Greater Manchester mayor Andy Burnham has urged the government not to “let everything loose” after it emerged that families could be allowed to meet for up to a week as part of a UK-wide relaxation of coronavirus rules.
Several families could be allowed to join a bubble and to mix between December 22 and 28, The Daily Telegraph reported.
Downing Street insiders have suggested that discussions on what Christmas will look like are still ongoing.
But Burnham said that while infection rates were dropping in all 10 boroughs of Greater Manchester and other parts of the North West, the government should not “let everything loose”.
He told BBC Breakfast: “I would also say to the government, don’t just go towards Christmas and let everything loose.

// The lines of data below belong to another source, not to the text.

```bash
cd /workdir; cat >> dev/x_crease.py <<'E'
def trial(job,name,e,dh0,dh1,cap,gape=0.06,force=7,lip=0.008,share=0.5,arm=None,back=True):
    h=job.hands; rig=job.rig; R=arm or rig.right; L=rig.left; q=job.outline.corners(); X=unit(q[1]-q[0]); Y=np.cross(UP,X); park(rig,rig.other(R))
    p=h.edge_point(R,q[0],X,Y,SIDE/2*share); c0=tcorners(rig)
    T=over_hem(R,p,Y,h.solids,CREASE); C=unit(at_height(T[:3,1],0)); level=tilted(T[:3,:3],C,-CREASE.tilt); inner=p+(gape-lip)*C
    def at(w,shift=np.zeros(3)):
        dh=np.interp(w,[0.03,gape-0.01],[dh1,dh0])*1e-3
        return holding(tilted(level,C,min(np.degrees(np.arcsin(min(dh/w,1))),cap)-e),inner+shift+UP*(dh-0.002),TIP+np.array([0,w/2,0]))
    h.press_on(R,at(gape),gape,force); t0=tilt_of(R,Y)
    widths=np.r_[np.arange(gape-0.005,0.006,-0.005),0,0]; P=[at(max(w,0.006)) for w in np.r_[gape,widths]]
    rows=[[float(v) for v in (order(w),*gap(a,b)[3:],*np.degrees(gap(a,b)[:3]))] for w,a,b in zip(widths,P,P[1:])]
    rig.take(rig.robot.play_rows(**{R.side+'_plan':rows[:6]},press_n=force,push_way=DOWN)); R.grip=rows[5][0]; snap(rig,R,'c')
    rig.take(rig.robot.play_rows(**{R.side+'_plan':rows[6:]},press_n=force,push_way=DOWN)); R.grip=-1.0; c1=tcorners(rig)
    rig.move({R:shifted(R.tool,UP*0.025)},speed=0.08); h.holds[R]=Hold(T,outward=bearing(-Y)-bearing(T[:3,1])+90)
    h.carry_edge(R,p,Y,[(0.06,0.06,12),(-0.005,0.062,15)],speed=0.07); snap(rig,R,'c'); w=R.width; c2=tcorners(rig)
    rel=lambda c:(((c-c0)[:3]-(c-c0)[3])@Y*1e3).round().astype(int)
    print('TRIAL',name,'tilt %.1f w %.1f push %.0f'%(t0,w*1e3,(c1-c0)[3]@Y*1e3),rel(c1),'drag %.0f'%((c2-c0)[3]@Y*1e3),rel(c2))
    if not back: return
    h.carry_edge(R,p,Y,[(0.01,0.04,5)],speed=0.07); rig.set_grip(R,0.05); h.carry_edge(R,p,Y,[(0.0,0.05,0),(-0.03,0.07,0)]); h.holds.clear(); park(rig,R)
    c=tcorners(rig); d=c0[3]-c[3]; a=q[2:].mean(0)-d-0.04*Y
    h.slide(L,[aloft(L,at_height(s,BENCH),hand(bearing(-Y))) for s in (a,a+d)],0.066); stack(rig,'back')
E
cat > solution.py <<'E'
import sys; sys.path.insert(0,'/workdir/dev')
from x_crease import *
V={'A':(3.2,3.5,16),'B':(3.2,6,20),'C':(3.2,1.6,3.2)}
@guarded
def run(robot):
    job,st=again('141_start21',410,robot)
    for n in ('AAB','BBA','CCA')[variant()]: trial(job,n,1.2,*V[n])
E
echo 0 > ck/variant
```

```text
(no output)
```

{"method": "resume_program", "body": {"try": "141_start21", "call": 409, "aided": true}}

“What you need to do is keep a steady approach that will keep the numbers going in the way they are currently going in the North West and in Greater Manchester, and that will relieve the pressures on the NHS come January.”
On Friday, the Office for National Statistics (ONS) said there were “substantial differences” in Covid-19 infection rates across England, with rates having continued to increase in London, the east of England and the South East, but decreasing in the North West and the East Midlands.
Former chief government scientific adviser Sir Mark Walport told Times Radio there was “something iconic in people’s minds” about Christmas but that it “doesn’t make sense to have big parties” this year.
He added that UK lockdown measures appeared to be working but that people should continue to follow the rules.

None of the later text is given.